Sous prétexte de venger la mort de l’un de leurs miliciens ayant participé dans le lynchage du colonel Gaddafi, les milices armées de Misrata, la ville la plus unanimement haïe dans toute la Libye se sont lancées, avec l’aide d’autres milices et de forces devant servir à créer l’ossature de la future armée libyenne  dans une guerre contre la ville de Banu Walid.

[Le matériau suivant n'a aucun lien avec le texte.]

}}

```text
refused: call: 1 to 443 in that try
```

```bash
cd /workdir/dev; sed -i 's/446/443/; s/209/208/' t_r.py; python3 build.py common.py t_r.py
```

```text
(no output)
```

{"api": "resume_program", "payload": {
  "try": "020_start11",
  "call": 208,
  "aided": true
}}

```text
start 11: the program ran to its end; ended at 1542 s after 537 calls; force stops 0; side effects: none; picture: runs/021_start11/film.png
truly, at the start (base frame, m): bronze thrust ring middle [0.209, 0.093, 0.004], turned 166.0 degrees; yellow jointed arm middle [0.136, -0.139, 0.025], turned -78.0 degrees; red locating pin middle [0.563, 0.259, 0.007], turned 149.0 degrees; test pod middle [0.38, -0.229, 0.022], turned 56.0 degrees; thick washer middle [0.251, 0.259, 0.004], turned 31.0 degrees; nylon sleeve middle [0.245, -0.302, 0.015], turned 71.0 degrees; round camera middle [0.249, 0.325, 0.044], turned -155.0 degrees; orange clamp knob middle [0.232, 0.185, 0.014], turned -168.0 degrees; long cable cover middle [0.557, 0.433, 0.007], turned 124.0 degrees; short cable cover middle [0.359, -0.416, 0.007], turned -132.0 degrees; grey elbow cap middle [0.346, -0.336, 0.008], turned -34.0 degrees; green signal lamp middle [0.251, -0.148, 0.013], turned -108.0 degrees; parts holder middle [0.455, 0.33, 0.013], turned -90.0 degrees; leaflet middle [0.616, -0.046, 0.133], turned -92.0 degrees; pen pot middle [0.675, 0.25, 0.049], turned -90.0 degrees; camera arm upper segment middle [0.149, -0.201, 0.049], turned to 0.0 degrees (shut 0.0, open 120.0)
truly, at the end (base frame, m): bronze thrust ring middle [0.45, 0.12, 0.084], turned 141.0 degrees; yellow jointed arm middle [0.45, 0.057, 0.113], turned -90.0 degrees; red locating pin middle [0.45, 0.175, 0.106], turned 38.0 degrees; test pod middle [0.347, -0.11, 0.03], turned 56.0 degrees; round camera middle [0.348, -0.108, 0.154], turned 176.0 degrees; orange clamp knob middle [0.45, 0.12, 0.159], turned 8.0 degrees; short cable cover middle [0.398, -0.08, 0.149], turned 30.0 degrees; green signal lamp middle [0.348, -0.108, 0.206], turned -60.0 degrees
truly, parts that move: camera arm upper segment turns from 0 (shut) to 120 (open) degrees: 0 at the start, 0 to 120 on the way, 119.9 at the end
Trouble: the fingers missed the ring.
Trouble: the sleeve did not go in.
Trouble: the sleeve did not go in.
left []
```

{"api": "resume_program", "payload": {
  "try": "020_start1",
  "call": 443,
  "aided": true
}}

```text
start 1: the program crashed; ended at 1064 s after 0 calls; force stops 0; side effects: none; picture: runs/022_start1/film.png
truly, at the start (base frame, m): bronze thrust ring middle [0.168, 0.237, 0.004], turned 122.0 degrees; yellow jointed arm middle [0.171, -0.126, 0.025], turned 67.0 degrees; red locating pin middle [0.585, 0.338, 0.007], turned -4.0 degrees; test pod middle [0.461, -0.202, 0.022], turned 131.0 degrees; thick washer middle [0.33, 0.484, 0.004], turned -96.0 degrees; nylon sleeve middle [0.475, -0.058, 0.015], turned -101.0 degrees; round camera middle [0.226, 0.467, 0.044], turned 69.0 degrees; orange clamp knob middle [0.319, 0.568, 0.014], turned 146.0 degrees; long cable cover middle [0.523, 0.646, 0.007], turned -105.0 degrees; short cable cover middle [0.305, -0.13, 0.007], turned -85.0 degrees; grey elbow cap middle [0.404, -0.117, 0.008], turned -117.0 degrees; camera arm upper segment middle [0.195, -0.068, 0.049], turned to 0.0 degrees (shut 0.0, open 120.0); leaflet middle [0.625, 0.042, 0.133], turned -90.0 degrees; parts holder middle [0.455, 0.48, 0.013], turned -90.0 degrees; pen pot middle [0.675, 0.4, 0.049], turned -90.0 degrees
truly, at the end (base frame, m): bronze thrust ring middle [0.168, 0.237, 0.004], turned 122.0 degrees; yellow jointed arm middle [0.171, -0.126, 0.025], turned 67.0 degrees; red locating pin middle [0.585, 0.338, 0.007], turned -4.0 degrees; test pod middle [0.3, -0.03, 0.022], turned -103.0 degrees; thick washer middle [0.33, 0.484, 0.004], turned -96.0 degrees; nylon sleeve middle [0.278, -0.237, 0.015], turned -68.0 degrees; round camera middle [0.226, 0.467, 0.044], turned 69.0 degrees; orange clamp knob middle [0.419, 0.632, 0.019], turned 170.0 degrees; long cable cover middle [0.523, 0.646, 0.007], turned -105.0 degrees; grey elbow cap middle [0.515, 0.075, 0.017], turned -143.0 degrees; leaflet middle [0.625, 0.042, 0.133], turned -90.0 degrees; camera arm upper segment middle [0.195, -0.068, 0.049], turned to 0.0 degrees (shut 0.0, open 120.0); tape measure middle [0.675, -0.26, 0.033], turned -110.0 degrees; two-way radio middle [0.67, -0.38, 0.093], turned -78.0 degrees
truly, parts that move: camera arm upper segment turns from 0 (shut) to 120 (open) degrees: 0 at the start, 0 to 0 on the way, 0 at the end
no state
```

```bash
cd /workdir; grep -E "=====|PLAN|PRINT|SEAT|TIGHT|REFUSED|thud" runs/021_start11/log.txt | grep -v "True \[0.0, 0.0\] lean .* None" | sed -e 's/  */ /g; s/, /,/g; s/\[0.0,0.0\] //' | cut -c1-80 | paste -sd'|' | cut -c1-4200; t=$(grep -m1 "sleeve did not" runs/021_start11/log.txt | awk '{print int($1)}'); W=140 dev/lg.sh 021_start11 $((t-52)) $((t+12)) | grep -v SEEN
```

Les véritables raisons de cette attaque remontent très loin dans le temps puisque une vieille querelle envenime les relations entre les deux villes depuis 1919.

Le Chef des milices armées de Banu Walid, ville qui tire sa force de la puissante confédération tribale des Warfla, l’une des plus redoutables de Libye a juré de défendre la ville contre les milices de Misrata et leurs alliées du “Bouclier de Libye”. D’après des sources bien introduites à Tripoli, Misrata aurait acheté l’aval du Congrés général libyen, plus haute autorité actuelle à coup de millions de dollars fournis par des pays tiers afin de voter une décision ordonnant l’entame d’opérations militaires contre Banu Walid.

A l’heure où nous écrivons ces lignes, la ville résiste toujours aux bombes et aux roquettes des milices rivales.